士師記6章 酒ぶねの中で小麦を打っていた

士6:11「さて主の使いが来て、アビエゼル人ヨアシュに属するオフラにある樫の木の下にすわった。このとき、ヨアシュの子ギデオンはミデヤン人からのがれて、酒ぶねの中で小麦を打っていた」
酒ぶねは、ぶどうを足で踏む大きな木の箱で、人がしゃがむと外からは見えません。ギデオンは数少ない小麦を見つからないように打っていたのです。それはミデヤン人にタネを蒔いた土地を荒らされ(3)、穀物や家畜が取れないようにしたからです(4)。
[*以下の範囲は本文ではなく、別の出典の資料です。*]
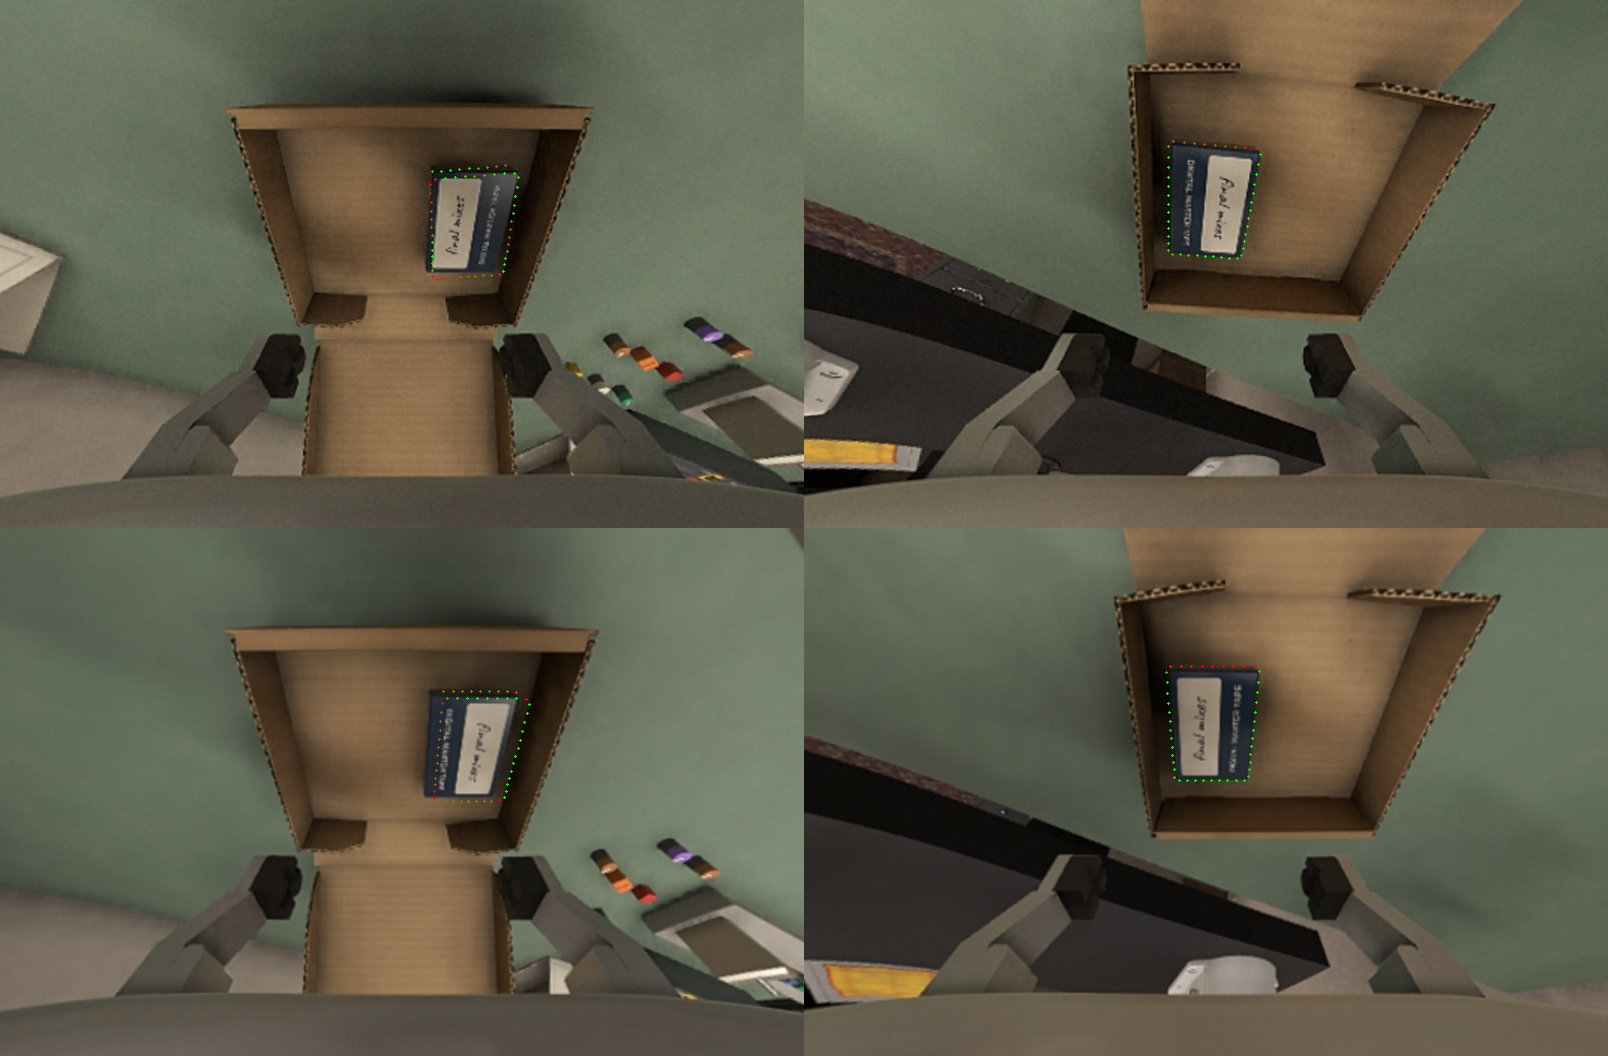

彼は御使いから「勇士よ(12)」と呼ばれたときも、御使いを疑い、バアルの像を壊せと命令されても、人目を気にして夜行ったりしました(27)。酒ぶねに隠れる様子は、さながらサウルが王に任命されたとき、荷物の間に隠れていたようです(1サム10:22)。また、御使いに会って自分の命を心配するのは、ヤコブが主の顔を見たときのようです(創2:30)。さらに、羊の毛を使って主に何度も伺っている様子は、アブラハムがソドムとゴモラを滅ぼそうとする主に、10人の正しい者のために懇願することを思い出します(創18:26-32)。このように聖書に書かれている歴代の勇士たちの通ってきた道をギデオンは一人で体験しています。ギデオンの気質は一言で言うなら「臆病」だと思います。しかし、戦いにおいて周りを見ずにただ突っ込むだけなら、それは「勇敢」ではなく、「愚か」だと言えます。ギデオンの「臆病」は、主に試され、訓練されて、「慎重さ」「冷静さ」に変わっていきます。